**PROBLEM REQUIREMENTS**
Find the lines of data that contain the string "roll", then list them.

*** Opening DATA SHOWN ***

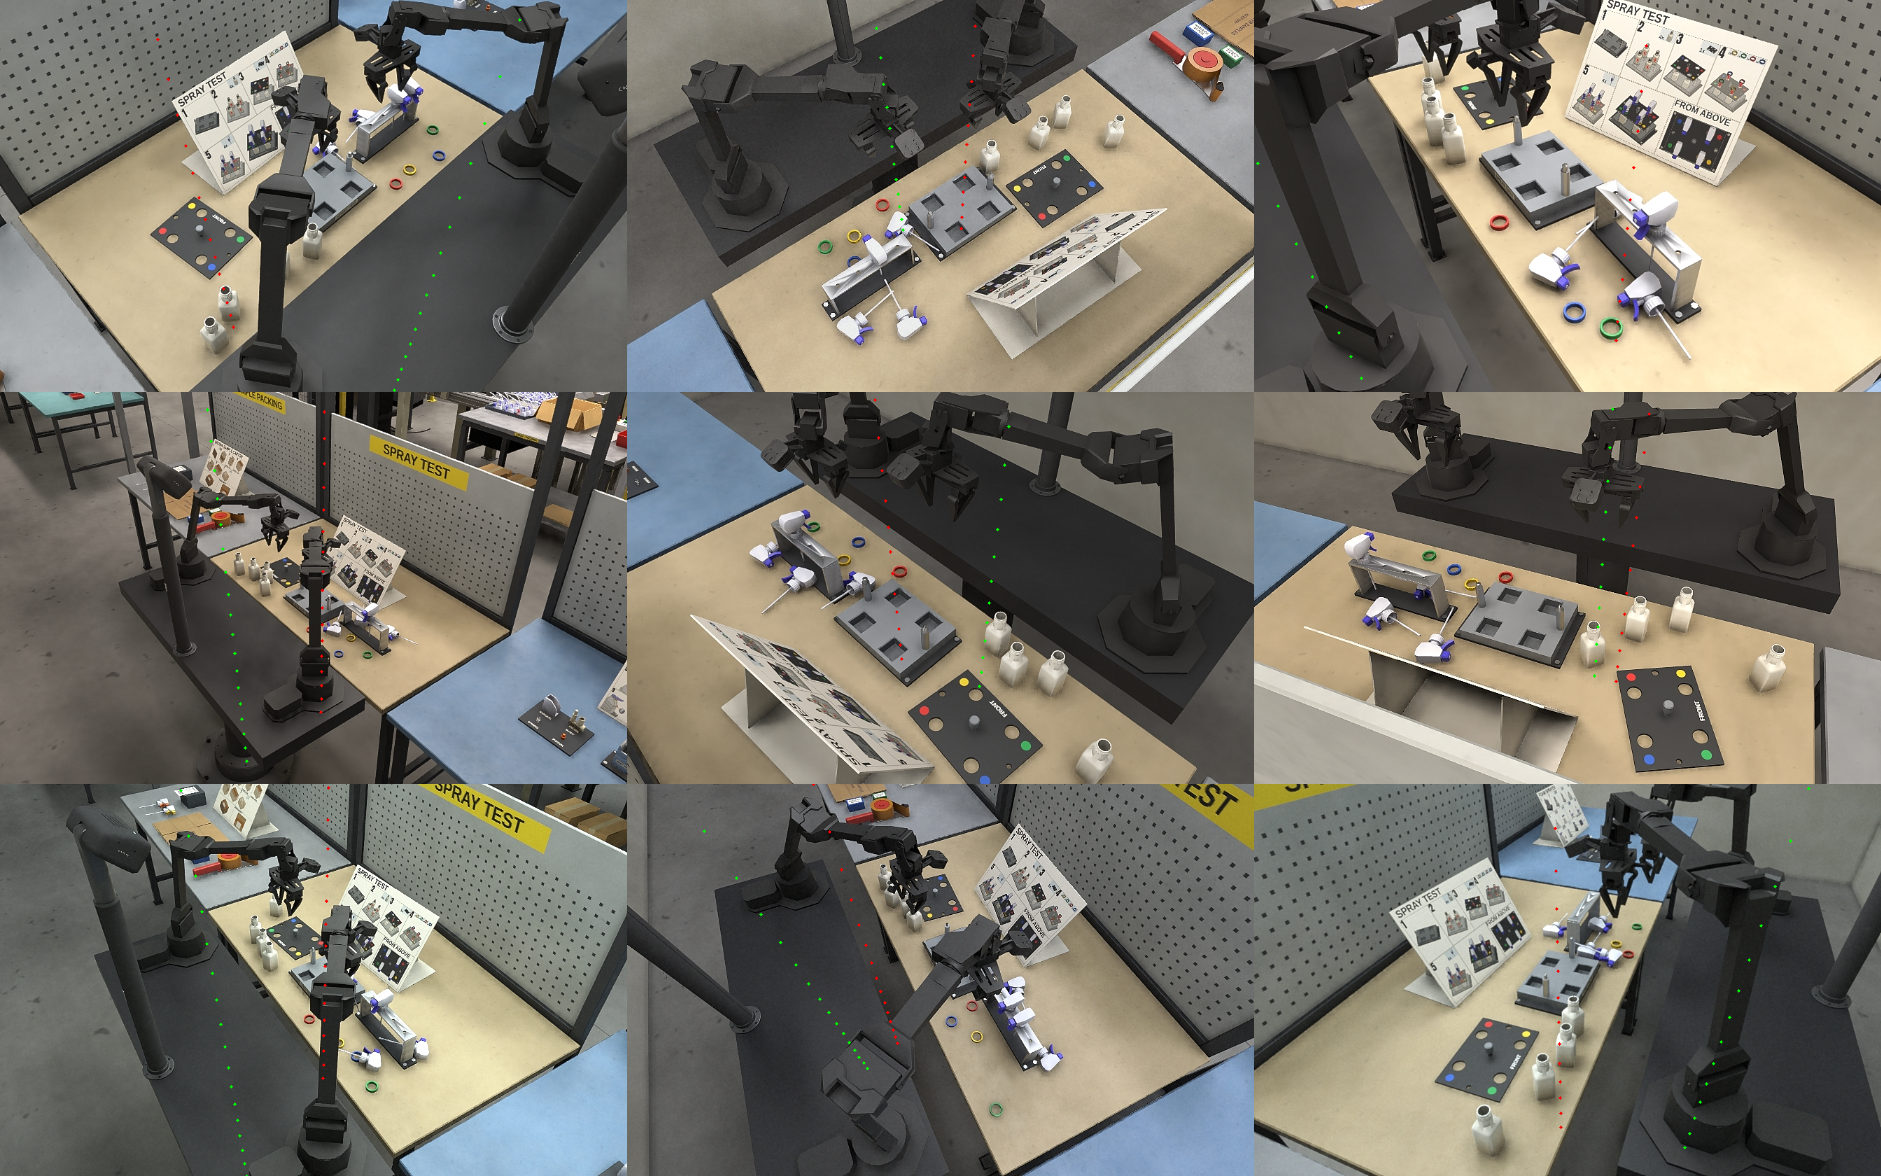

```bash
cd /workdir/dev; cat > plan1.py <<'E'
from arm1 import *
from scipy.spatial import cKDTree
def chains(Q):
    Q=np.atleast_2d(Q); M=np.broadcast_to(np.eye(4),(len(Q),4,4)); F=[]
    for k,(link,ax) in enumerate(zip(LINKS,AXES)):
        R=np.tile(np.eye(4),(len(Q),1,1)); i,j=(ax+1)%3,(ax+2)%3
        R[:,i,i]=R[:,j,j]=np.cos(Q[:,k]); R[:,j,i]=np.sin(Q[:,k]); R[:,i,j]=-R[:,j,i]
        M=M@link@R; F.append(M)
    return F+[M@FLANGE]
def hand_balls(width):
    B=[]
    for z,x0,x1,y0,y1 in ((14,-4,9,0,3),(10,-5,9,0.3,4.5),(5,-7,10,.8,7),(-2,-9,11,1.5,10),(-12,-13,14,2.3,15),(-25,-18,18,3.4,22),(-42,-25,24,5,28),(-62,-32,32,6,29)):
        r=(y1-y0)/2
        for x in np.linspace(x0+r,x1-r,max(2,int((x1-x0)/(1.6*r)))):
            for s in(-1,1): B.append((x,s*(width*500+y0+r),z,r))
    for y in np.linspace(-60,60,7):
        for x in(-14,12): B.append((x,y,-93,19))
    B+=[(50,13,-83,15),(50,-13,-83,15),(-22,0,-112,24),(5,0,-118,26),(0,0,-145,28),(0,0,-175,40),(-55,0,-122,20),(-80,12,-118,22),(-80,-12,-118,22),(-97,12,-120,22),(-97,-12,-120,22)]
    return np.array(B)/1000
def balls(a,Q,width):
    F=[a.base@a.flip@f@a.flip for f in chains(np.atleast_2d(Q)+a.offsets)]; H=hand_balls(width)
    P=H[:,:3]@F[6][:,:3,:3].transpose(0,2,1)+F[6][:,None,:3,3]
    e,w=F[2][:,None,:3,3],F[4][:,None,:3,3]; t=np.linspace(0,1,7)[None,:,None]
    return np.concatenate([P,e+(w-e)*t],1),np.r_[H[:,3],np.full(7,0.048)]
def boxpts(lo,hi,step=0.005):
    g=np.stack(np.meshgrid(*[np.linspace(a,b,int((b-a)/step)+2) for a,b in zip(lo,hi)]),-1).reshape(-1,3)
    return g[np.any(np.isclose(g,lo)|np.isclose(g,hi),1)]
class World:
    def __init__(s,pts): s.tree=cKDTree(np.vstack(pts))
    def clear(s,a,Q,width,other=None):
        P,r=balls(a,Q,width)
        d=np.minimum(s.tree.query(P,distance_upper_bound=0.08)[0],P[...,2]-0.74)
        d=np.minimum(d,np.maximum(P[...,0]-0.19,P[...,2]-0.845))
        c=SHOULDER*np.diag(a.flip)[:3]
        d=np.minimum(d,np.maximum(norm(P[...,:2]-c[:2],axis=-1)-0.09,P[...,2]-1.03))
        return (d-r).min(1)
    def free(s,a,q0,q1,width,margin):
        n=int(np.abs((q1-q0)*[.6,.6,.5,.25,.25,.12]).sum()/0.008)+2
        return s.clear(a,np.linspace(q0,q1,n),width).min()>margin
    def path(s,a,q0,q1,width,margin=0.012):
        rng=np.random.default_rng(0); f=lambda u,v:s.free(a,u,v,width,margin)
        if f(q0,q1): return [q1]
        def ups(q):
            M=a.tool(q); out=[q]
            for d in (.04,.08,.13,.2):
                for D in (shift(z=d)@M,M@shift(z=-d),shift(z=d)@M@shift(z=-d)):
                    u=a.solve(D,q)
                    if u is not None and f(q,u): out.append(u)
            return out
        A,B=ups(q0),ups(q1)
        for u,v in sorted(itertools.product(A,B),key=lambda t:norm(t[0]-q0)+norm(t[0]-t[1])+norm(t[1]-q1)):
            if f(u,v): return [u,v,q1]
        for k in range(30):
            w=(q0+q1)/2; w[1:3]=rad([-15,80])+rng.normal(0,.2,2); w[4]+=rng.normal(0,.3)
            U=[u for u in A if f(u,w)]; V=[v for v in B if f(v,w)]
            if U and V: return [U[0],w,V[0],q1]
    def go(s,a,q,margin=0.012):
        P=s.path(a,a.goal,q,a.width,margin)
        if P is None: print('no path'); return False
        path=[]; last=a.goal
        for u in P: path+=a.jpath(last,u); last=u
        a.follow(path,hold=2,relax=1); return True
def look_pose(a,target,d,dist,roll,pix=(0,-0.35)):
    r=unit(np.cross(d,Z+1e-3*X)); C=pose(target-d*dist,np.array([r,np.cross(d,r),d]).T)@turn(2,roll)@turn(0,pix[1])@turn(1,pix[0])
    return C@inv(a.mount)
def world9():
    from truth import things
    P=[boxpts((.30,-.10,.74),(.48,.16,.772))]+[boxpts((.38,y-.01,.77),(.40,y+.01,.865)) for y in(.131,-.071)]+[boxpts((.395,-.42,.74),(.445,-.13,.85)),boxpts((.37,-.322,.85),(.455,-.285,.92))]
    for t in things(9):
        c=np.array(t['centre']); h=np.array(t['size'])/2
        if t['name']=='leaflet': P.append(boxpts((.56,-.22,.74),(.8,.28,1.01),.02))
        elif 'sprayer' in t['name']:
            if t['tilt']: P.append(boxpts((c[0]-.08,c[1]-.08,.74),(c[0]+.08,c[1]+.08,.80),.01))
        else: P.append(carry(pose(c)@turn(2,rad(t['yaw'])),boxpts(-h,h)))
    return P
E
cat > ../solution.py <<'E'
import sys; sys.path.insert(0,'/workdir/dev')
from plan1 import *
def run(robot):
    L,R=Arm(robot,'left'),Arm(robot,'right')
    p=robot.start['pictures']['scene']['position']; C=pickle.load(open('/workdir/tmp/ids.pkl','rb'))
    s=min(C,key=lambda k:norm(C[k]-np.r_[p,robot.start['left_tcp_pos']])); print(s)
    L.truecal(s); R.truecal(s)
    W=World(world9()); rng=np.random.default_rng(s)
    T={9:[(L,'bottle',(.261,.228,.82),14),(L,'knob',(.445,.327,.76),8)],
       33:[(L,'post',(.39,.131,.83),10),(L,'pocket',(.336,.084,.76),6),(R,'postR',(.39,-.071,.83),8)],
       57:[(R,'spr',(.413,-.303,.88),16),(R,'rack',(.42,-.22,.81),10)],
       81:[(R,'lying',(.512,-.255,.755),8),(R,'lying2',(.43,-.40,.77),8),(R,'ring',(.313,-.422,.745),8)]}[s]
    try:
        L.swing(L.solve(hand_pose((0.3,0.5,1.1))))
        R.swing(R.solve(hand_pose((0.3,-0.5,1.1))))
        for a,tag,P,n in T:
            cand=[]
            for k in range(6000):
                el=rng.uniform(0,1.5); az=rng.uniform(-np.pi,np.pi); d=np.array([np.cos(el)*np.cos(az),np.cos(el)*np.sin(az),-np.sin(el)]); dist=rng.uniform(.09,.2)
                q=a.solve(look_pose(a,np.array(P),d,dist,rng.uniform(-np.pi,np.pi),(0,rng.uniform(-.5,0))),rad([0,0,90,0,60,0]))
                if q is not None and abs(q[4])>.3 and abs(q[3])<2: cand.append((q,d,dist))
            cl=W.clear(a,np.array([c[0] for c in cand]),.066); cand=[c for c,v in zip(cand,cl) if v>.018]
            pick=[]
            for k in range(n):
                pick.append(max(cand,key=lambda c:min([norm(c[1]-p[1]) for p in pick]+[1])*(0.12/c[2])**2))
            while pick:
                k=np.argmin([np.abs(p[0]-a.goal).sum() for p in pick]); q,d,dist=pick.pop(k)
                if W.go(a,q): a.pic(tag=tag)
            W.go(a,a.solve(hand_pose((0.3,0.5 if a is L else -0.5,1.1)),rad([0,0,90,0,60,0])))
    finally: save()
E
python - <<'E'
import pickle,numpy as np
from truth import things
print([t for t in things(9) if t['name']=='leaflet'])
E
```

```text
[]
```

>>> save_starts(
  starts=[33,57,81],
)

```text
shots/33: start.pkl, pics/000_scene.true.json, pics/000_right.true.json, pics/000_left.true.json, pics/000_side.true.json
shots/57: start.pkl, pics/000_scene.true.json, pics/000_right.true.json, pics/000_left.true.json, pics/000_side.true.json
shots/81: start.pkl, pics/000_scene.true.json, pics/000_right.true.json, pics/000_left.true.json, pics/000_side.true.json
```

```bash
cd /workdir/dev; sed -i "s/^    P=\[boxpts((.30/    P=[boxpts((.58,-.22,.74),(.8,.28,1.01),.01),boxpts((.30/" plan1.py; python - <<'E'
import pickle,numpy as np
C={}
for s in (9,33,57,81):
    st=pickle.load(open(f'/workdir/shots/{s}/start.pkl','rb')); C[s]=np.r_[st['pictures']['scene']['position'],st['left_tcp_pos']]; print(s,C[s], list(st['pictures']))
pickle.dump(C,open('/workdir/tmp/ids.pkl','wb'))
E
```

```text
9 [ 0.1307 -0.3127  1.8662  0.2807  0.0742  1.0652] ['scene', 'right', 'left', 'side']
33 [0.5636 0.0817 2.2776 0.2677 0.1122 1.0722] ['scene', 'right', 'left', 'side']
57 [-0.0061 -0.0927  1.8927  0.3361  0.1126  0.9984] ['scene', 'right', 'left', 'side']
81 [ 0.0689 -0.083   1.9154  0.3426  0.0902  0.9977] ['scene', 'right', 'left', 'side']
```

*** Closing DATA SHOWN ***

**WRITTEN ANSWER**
def look_pose(a,target,d,dist,roll,pix=(0,-0.35)):
    r=unit(np.cross(d,Z+1e-3*X)); C=pose(target-d*dist,np.array([r,np.cross(d,r),d]).T)@turn(2,roll)@turn(0,pix[1])@turn(1,pix[0])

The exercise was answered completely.